Miner filed a class action suit in September 2014, claiming GovPayNet’s refusal to refund the fee amounted to violations of the Illinois Consumer Fraud and Deceptive Business Practices Act, as well as unjust enrichment, fraud and conversion.

Miner argued GovPayNet does not merely process credit card payments, but provides “commercial bond and bail-related services.” Miner said such private sector services were outlawed in the 1960s, so as to allow courts to retain control over bail, instead of private bondsmen. Miner claimed GovPayNet acted as a private bondsmen, because it charged the percentage fee for what it termed “bail bond services.”

Miner maintained GovPayNet violated the Consumer Fraud and Deceptive Business Practices Act by charging Miner and others for bail and bond-related services it could not provide by law. Further, GovPayNet did not disclose its services were against the law. In turn, this omission “offended public policy” and constituted unjust enrichment, fraud and “wrongful control of fees” paid by Miner and others like him.

In January 2015, GovPayNet filed a motion to dismiss.

On May 29, U.S. District Judge Robert M. Dow Jr. dismissed the first consumer fraud law count, saying state law “economically may have eliminated private bail bondsmen from the market” by creating a “disincentive” to offer such services, but the statute did not directly outlaw bail bondsmen.

Dow ruled the fraud count also fails for the same reason, as it depends on the same “implausible” allegation that GovPayNet charged Miner for illegal services.

Dow permitted the second consumer fraud count to survive, because Miner’s argument for that count included the contention GovPayNet “offended Illinois’ policy against commercial bail and bond-related services” — a reasonable contention in Dow’s view. Dow also gave weight to Miner’s two other claims that many people had no reasonable alternative but to pay the fee, and the fee could cause “substantial injury, particularly in the case of large bails.”

The unjust enrichment count also survived, with Dow rejecting GovPayNet’s position that Miner brought a free-standing claim of unjust enrichment, when Illinois law requires an underlying claim in support. Dow noted there is conflicting case law as to whether an unjust enrichment claim needs to be underpinned by another claim, but at any rate, Miner’s unjust enrichment allegation is not free-standing.

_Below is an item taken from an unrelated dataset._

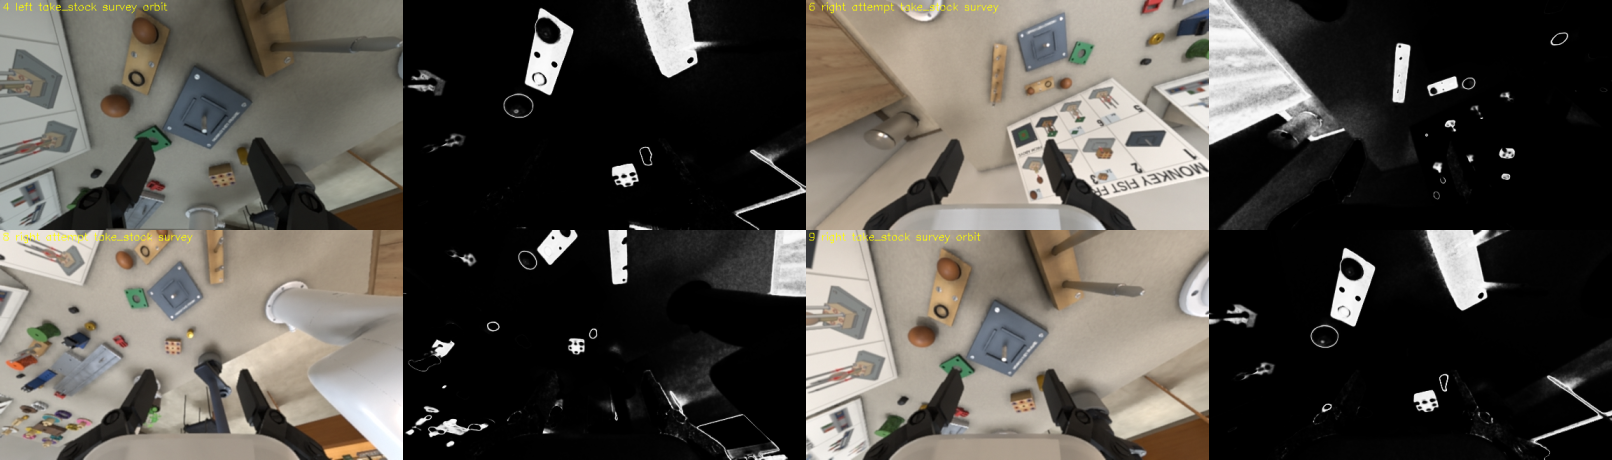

The conversion count was not addressed on its own in the motion to dismiss, but rather was included in GovPayNet’s overall argument Miner had no standing to bring the complaint. However, Dow said Miner did meet the requirements for standing, as Miner alleged an injury that is “fairly traceable” to GovPayNet.

A status hearing is set for Aug. 25. Miner is represented by the firms of Sweetnam LLC and Larry D. Drury Ltd. GovPayNet is defended by O’Hagan LLC. All the firms are of Chicago.